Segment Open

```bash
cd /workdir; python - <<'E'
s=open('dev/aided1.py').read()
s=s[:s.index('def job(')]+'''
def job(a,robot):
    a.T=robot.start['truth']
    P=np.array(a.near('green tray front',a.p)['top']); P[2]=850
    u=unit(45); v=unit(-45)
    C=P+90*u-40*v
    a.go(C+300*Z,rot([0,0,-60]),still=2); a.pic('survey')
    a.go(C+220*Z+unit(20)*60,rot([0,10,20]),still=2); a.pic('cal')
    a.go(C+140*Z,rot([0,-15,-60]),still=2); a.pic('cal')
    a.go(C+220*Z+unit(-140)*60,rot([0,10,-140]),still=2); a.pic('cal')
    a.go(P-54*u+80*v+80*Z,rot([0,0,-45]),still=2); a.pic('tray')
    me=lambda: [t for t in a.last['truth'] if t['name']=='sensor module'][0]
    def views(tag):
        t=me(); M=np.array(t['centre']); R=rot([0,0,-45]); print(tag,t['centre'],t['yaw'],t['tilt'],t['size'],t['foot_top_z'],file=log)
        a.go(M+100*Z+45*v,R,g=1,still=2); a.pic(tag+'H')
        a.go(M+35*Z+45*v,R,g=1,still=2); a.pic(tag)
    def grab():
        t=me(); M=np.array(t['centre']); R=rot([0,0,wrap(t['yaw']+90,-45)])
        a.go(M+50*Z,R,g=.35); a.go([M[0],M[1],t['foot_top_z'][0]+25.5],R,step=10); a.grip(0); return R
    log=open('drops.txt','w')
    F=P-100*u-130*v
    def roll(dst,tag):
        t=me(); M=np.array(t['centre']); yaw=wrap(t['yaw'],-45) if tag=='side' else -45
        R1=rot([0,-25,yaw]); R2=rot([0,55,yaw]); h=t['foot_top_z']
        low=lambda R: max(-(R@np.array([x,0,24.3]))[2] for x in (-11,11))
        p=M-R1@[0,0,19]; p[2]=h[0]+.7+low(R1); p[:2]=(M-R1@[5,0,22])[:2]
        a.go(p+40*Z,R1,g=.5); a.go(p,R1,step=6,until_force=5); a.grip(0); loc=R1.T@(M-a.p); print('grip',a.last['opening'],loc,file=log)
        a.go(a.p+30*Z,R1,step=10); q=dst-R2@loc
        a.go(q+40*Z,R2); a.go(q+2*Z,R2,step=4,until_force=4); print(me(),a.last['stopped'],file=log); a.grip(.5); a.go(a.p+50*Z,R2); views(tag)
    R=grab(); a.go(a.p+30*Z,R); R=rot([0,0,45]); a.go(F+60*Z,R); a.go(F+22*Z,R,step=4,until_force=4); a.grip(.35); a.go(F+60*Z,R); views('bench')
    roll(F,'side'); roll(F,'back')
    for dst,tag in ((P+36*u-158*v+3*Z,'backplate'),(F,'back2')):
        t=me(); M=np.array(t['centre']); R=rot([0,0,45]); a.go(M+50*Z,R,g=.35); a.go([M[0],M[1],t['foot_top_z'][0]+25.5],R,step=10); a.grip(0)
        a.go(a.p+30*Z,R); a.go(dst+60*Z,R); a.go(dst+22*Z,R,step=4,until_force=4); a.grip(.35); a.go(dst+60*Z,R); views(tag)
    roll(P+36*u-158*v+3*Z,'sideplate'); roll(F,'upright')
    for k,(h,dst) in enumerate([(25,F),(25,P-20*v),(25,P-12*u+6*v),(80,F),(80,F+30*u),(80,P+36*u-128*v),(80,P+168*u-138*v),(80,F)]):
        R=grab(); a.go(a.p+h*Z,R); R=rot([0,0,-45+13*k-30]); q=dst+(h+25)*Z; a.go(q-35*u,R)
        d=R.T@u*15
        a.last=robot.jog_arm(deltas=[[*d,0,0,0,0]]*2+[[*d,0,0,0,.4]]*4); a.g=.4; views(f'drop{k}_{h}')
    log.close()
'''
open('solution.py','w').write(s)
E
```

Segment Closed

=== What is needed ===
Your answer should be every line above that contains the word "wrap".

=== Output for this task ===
        t=me(); M=np.array(t['centre']); R=rot([0,0,wrap(t['yaw']+90,-45)])
        t=me(); M=np.array(t['centre']); yaw=wrap(t['yaw'],-45) if tag=='side' else -45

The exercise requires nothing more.